И в этот миг его отвага окончательно истощилась. Он многое мог вынести, но с него довольно. Для всякого гоблина настает время собирать остатки смелости и бежать. Сахарок-и-кулёк повернулся и припустил.
Мэдди подскочила к свету, слишком возбужденная, чтобы задумываться о дезертирстве Сахарка или о том, что свет на самом деле вовсе не похож на дневной. Он был холодным и серебристым, как бледный краешек летнего предвестника рассвета. Он был слабым, но вездесущим. Мэдди видела, что он окутывает стены коридора молочным свечением, выхватывая частицы слюды в скале и подсвечивая струйки пара, которые вылетали изо рта Мэдди в морозный воздух.
Теперь она увидела, что перед ней пещера. Коридор расширился, превратился скорее в тоннель, а затем оборвался. Мэдди, которая считала себя привыкшей к чудесам после приключений под холмом, протяжно вздохнула от удивления. Пещера была безгранична. Девочка слышала рассказы об огромных соборах в Крае Света, соборах, больших, как города, со стеклянными шпилями, и в ее воображении они чем-то походили на эту пещеру.

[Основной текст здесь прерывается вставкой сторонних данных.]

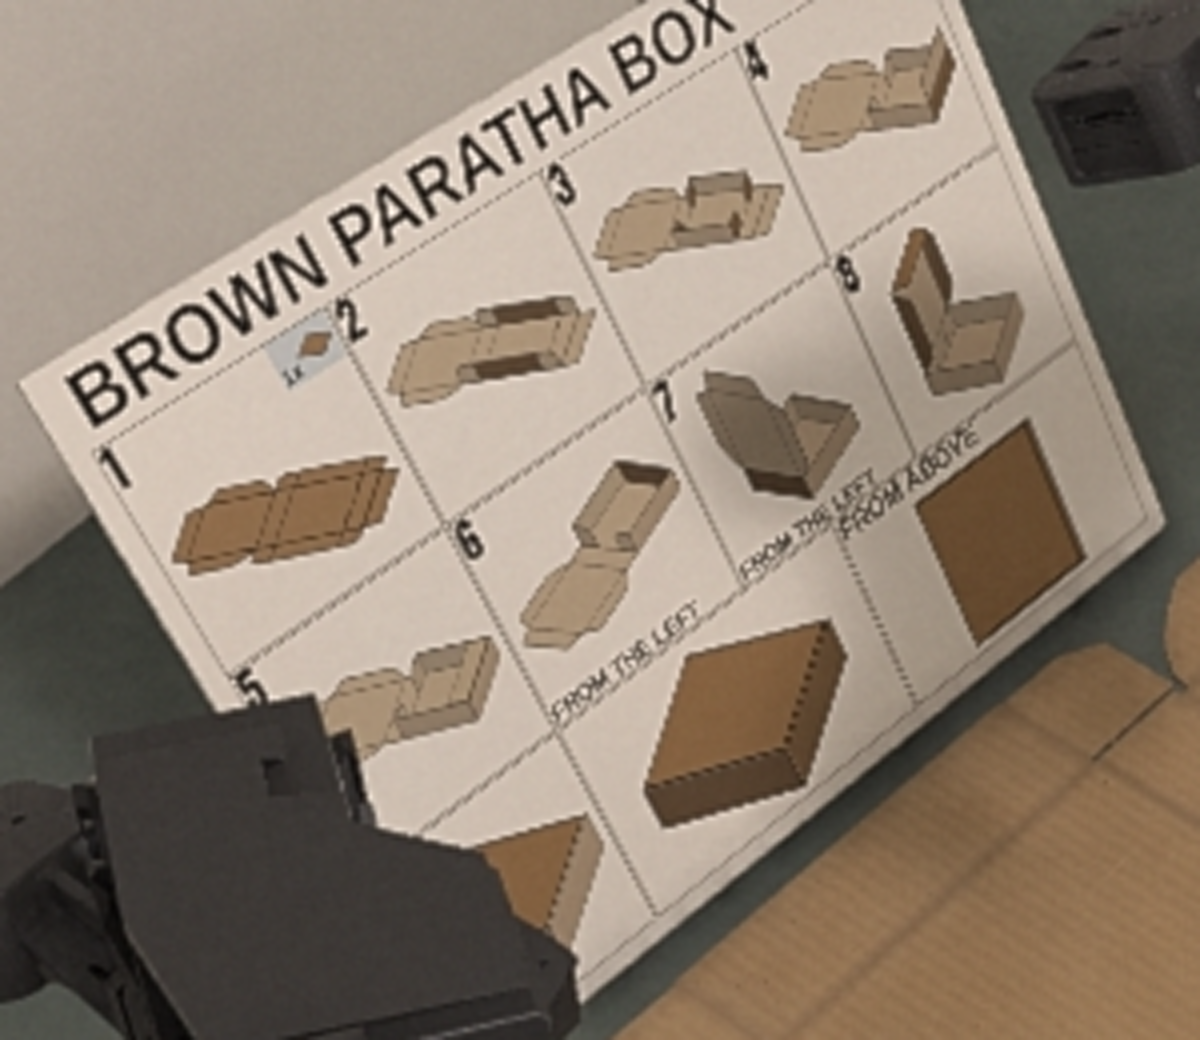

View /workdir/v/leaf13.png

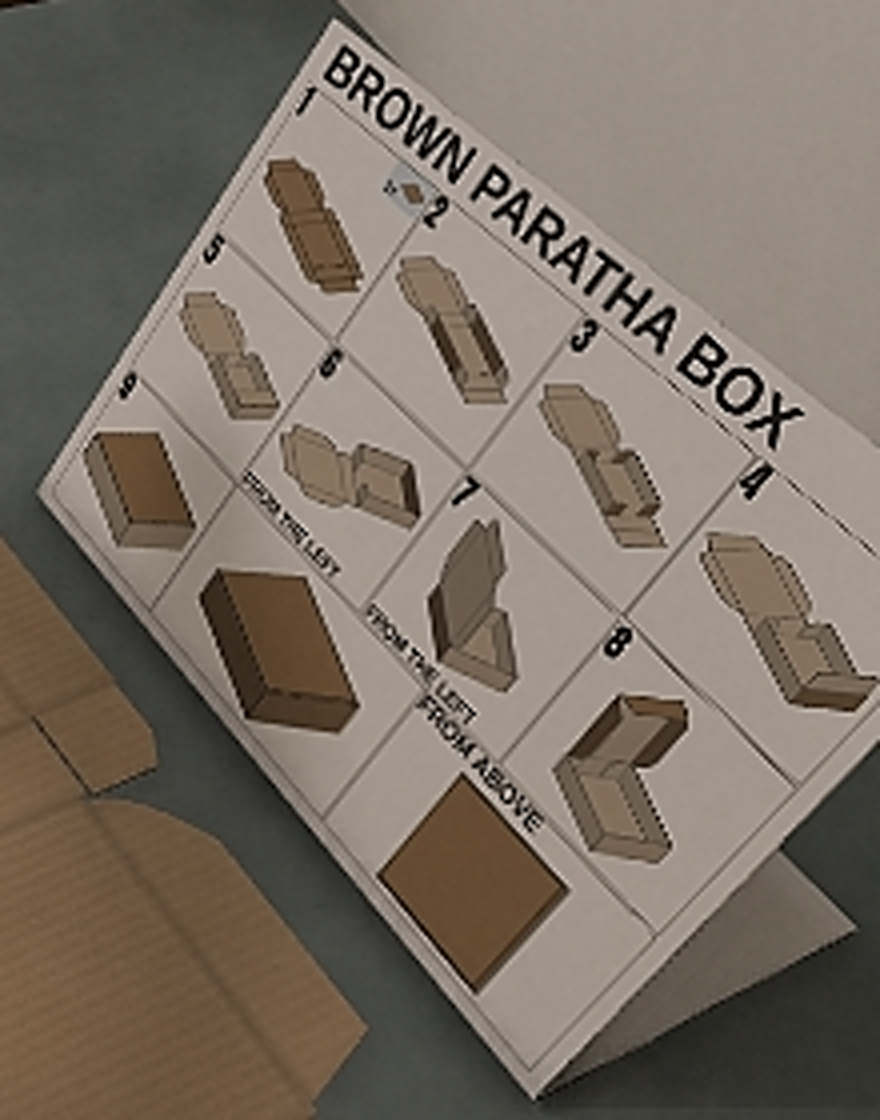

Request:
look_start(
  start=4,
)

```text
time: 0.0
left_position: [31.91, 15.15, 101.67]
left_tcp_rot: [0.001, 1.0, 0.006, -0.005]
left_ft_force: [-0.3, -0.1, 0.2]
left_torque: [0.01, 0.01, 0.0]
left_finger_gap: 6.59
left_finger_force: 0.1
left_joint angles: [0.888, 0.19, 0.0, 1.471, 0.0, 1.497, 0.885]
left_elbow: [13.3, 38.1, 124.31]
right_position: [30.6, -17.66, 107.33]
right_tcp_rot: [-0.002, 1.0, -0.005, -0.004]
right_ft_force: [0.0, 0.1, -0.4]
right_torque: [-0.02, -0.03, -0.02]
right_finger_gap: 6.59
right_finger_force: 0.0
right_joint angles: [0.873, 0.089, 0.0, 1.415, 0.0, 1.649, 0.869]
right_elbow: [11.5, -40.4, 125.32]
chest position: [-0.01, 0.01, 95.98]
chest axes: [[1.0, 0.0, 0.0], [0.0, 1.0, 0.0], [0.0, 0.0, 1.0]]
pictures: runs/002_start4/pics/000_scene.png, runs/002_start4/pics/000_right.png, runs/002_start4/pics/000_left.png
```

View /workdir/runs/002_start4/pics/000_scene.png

Тем не менее прозрачная громада пространства едва не сокрушила Мэдди. Внизу простиралось колючее море светящегося голубого льда, над ним вздымались своды с тысячами поразительных завитков и вееров, поднятые на невообразимую высоту прозрачными колоннами, широкими, как амбарные двери.
Пещера была бесконечна — по крайней мере, так поначалу казалось, — и свет словно был пойман в древний лед, свет, сиявший, будто средоточие звезд.